Connection to this news: The CEPA's Day-One liberalisation structure across these sectors means exporters can begin filing for preferential tariff treatment at Omani customs from June 1, immediately impacting pricing and order competitiveness.
India's CEPA Architecture: Gulf as a Strategic Priority
India has pursued trade agreements with Gulf nations as part of a broader strategy to deepen economic integration, secure energy supply chains, and formalise diaspora-linked economic flows. The India-UAE CEPA (signed May 2022, in force May 2022) was the first modern CEPA in India's trade architecture and set a template for rapid negotiation and comprehensive coverage. The India-Oman CEPA follows this model. Both agreements are part of India's ambition to eventually conclude a broader India-GCC FTA.

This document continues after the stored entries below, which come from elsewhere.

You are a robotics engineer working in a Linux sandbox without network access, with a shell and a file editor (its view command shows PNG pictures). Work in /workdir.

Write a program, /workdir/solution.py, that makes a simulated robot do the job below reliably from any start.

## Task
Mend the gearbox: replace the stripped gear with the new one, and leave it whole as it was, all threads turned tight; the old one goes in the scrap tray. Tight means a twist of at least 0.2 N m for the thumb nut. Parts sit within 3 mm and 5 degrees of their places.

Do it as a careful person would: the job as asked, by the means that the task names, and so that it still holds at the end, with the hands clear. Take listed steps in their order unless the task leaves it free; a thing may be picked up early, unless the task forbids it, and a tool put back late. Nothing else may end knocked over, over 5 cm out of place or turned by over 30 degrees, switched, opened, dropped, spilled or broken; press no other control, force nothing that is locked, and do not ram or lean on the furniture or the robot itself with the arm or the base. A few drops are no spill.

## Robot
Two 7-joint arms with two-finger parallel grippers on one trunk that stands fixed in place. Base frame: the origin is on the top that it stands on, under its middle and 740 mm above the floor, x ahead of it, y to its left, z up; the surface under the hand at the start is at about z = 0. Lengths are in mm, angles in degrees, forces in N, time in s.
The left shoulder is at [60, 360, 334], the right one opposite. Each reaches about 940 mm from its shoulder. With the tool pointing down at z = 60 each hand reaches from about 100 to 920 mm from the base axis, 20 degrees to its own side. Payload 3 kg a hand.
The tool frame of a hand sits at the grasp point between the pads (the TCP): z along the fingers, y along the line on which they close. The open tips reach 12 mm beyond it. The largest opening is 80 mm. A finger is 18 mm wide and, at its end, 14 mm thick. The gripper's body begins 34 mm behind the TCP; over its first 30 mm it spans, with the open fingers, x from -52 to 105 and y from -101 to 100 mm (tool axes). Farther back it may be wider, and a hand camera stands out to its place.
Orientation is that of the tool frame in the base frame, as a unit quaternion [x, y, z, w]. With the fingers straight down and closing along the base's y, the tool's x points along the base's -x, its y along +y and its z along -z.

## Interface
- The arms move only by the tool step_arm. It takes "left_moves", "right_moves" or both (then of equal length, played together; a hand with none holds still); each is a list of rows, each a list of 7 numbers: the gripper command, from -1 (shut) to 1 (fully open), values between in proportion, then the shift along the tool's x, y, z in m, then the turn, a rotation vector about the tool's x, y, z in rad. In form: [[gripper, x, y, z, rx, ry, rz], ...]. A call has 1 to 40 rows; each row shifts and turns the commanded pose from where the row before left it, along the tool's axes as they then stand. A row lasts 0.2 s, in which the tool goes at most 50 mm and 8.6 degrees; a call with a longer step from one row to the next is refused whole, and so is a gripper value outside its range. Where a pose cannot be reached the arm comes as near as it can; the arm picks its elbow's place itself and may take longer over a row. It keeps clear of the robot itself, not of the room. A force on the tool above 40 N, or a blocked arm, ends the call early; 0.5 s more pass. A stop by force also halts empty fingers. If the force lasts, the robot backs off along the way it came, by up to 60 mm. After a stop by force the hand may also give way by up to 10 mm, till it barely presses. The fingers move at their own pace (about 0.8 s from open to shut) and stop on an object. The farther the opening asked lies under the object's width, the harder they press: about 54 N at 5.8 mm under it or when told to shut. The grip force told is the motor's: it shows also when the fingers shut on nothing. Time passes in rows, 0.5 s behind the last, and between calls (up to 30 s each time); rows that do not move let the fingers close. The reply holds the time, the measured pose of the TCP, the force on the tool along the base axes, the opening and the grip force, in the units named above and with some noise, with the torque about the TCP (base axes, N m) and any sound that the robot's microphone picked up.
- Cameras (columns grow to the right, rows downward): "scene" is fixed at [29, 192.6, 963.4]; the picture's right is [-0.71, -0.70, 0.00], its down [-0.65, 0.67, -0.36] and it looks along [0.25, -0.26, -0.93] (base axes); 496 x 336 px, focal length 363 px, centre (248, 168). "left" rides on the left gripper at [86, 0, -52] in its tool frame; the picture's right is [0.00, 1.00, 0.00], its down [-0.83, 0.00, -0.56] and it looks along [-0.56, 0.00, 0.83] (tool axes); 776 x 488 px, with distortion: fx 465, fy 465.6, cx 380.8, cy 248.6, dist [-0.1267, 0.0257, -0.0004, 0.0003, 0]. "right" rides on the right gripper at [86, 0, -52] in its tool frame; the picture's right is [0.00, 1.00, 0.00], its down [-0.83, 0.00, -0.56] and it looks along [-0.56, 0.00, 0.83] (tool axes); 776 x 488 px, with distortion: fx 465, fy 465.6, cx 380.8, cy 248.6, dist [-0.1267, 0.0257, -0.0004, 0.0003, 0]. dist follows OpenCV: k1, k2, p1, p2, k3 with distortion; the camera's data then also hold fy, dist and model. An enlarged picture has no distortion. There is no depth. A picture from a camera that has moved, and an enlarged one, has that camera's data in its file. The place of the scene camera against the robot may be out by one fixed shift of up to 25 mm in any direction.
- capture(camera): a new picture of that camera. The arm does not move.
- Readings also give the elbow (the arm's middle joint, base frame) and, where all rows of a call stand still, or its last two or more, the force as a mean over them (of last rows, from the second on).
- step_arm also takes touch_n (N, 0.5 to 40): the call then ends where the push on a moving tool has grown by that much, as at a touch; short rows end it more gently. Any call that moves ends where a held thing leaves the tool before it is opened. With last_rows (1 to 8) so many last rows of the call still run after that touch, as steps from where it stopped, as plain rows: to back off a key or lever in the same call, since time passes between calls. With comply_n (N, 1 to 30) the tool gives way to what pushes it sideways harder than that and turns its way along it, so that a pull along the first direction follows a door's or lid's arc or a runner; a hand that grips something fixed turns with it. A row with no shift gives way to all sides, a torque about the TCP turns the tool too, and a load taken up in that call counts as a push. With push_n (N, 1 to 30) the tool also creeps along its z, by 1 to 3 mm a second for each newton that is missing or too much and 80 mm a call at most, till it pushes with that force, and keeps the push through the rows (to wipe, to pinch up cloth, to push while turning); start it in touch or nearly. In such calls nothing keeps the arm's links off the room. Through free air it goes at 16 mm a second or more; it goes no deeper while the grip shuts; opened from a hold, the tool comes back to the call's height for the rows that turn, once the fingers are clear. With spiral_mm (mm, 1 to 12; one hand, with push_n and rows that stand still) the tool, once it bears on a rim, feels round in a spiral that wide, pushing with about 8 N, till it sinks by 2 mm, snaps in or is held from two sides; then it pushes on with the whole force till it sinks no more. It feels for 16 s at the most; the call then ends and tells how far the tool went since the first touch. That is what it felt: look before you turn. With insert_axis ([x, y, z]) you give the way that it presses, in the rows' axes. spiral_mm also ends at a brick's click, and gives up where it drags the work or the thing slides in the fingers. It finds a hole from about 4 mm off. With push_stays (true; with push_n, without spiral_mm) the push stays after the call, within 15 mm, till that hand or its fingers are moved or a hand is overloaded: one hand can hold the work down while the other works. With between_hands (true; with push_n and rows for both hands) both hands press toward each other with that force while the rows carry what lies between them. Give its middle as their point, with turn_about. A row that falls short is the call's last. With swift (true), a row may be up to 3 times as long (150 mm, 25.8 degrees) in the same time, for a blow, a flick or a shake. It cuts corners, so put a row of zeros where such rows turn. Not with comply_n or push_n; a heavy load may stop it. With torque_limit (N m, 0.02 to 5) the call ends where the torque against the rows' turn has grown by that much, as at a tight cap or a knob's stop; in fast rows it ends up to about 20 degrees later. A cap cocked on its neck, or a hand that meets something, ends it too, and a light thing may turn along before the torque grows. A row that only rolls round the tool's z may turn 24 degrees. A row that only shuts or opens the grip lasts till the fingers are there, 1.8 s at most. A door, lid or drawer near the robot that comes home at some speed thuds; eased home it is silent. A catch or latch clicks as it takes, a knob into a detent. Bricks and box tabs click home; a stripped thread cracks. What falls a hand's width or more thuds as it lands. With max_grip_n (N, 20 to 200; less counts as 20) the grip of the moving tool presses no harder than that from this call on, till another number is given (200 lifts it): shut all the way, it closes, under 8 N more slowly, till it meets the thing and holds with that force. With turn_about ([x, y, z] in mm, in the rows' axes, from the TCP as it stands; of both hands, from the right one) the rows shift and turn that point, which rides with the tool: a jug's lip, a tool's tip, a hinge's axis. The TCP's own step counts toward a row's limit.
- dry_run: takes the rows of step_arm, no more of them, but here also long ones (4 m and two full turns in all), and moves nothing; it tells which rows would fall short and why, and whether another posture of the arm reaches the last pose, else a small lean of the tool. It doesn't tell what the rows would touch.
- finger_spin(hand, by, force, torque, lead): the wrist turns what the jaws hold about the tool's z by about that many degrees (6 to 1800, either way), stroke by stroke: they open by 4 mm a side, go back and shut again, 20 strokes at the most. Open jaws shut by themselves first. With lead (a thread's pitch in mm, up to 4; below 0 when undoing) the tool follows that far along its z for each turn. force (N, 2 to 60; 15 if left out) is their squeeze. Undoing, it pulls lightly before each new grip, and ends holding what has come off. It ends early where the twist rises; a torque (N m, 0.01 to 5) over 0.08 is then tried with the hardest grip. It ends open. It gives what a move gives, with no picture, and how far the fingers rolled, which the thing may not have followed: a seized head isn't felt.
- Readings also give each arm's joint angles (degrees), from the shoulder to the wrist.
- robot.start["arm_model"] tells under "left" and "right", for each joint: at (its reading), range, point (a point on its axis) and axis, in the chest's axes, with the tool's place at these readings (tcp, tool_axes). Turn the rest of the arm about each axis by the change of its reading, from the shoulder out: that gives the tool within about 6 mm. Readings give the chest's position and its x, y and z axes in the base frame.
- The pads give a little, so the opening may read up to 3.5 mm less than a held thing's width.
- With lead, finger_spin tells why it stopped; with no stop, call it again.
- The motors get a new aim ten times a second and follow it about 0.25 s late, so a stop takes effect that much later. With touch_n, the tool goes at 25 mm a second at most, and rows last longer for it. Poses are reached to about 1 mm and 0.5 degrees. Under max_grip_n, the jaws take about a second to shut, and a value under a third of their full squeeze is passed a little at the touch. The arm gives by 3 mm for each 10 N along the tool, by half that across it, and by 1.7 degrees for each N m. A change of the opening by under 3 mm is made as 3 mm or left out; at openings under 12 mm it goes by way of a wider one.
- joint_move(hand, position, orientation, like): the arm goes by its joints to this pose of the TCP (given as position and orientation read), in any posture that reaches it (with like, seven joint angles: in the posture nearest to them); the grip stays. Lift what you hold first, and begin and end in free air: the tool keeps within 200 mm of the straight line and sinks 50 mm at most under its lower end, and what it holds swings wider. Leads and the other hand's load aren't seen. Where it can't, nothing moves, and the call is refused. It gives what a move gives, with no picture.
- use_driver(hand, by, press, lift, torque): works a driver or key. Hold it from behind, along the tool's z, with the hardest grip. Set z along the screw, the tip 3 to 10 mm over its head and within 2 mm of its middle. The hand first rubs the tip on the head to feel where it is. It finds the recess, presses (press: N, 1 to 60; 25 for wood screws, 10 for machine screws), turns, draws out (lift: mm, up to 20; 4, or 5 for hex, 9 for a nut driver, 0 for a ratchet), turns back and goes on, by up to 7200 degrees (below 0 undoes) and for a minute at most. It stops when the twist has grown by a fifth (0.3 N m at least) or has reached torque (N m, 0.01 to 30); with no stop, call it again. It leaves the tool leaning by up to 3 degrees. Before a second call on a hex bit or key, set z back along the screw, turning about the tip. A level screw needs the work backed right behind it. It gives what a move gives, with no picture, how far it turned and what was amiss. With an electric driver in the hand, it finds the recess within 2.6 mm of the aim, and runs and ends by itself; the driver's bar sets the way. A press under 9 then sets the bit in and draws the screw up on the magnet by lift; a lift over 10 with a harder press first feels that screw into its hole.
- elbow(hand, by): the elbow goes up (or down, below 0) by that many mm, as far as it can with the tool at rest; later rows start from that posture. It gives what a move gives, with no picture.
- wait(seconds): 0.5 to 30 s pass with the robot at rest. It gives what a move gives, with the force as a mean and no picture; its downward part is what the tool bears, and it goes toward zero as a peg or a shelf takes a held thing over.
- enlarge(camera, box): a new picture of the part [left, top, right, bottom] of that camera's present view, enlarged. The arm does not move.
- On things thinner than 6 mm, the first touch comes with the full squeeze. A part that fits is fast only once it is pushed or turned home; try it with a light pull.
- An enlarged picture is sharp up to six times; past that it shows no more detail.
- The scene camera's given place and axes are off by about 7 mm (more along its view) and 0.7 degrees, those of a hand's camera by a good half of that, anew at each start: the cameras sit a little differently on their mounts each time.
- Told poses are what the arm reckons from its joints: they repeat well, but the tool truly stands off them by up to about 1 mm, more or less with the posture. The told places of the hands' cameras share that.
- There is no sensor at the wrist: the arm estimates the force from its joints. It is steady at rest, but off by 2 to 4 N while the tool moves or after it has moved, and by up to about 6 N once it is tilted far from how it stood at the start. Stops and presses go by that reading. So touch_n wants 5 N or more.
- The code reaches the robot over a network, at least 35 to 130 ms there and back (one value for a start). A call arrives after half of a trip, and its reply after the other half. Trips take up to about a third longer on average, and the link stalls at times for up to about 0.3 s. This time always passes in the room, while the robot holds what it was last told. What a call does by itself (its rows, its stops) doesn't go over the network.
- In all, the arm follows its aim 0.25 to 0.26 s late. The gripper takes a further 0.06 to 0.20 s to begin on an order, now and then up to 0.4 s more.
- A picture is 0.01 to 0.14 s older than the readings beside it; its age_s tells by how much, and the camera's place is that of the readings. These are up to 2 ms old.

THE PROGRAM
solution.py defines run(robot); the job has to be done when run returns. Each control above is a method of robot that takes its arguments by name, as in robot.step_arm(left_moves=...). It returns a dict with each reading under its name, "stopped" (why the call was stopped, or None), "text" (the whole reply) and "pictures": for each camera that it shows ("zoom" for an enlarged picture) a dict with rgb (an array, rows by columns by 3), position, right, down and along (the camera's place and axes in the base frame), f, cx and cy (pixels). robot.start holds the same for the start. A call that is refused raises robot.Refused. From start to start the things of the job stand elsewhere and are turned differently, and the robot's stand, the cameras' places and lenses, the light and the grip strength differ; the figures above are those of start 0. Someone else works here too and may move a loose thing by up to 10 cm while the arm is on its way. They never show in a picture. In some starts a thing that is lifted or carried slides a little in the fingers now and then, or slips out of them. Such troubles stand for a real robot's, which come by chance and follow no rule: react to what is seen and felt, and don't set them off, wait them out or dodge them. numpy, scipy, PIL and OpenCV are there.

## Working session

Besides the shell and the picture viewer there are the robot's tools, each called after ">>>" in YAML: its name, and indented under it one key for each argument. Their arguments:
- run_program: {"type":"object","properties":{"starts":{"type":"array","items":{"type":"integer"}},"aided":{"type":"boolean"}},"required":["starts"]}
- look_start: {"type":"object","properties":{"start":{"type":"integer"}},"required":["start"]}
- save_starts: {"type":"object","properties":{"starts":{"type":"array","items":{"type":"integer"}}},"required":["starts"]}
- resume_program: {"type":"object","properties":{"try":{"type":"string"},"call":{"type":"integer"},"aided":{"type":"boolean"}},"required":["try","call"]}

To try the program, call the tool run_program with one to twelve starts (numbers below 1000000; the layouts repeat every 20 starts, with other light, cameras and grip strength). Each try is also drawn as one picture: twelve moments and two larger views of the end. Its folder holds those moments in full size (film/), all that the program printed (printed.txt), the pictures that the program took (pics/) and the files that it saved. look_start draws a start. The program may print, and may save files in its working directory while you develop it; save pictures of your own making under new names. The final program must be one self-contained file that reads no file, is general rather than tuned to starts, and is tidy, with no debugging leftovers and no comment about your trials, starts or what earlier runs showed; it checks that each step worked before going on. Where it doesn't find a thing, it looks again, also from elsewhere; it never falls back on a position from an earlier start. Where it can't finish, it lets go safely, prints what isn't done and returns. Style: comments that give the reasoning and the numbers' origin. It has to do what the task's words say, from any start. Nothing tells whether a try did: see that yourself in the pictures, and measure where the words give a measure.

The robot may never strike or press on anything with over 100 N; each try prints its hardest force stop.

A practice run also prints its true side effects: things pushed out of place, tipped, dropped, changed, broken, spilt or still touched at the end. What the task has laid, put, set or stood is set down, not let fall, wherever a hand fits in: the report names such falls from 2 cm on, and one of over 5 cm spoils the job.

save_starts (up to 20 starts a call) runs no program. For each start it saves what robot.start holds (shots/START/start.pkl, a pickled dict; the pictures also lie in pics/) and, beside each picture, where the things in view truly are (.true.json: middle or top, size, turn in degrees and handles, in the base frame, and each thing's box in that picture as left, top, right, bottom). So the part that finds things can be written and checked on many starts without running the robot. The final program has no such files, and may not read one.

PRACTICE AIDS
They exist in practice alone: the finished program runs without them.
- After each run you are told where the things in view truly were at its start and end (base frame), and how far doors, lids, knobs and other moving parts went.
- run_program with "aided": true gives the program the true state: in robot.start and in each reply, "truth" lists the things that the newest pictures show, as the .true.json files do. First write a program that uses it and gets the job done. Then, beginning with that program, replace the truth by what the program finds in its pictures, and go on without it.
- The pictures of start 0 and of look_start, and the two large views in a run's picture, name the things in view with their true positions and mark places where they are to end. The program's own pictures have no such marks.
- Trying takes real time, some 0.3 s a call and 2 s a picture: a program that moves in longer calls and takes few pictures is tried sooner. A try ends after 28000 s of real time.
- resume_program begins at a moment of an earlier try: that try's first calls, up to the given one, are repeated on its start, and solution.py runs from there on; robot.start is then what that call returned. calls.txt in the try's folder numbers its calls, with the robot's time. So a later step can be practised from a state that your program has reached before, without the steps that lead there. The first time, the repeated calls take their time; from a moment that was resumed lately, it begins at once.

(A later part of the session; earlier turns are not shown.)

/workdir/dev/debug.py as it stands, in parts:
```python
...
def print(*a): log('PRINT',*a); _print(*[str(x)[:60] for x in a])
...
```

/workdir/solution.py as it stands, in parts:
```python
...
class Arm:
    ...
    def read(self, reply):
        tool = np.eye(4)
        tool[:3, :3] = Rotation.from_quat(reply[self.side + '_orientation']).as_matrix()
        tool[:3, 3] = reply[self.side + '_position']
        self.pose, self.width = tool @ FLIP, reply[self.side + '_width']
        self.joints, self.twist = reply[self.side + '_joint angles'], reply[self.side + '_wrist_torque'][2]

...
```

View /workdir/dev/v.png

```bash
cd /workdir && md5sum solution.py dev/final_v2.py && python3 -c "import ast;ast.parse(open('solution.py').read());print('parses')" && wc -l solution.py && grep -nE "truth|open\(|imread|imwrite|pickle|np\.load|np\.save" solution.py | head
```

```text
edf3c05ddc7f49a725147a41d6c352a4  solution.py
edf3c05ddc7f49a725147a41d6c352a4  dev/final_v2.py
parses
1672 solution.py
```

- India-UAE CEPA (2022): India's bilateral trade with UAE crossed $85 billion in FY2024-25.
- India-Oman CEPA (2025/2026): Second Gulf CEPA, covering a $10.61 billion bilateral trade relationship.
- India-GCC FTA negotiations are ongoing — an agreement encompassing all six GCC members would represent the single largest trade deal India has ever concluded by geographic coverage.
- The India-Middle East-Europe Economic Corridor (IMEC), announced in 2023, provides additional geopolitical context for India's Gulf trade architecture.
Connection to this news: The CEPA's implementation on June 1 is not an isolated event — it is the second building block in India's systematic Gulf trade architecture and a strategic complement to energy import diversification, the Indian diaspora's remittance economy, and India's role in the IMEC supply chain corridor.
Key Facts & Data
- India-Oman CEPA signed: December 18, 2025; in force: June 1, 2026.
- Oman offers 0% duty on 98.08% of tariff lines, covering 99.38% of India's export value.
- India liberalises 77.79% of tariff lines, covering ~95% of import value from Oman.
- Previous Omani duties on Indian textiles: ~5%; reduced to 0% from June 1.
- India-Oman bilateral trade: $10.61 billion (FY 2024-25); Oman exports $6.55 billion to India, imports $4.06 billion from India.
- Oman's services commitments: 127 sub-sectors opened; 100% FDI by Indian companies in select sectors.
- This is Oman's first bilateral trade deal since the US-Oman FTA of 2006.
- Engineering exports to Oman projected to reach $1.3–1.6 billion by 2030.
- India's exclusions: dairy, tea, coffee, rubber, tobacco, gold/silver bullion, certain metal scrap.
- Key export sectors benefiting: engineering goods, pharmaceuticals, textiles, marine products, processed food, gems and jewellery, chemicals, plastics.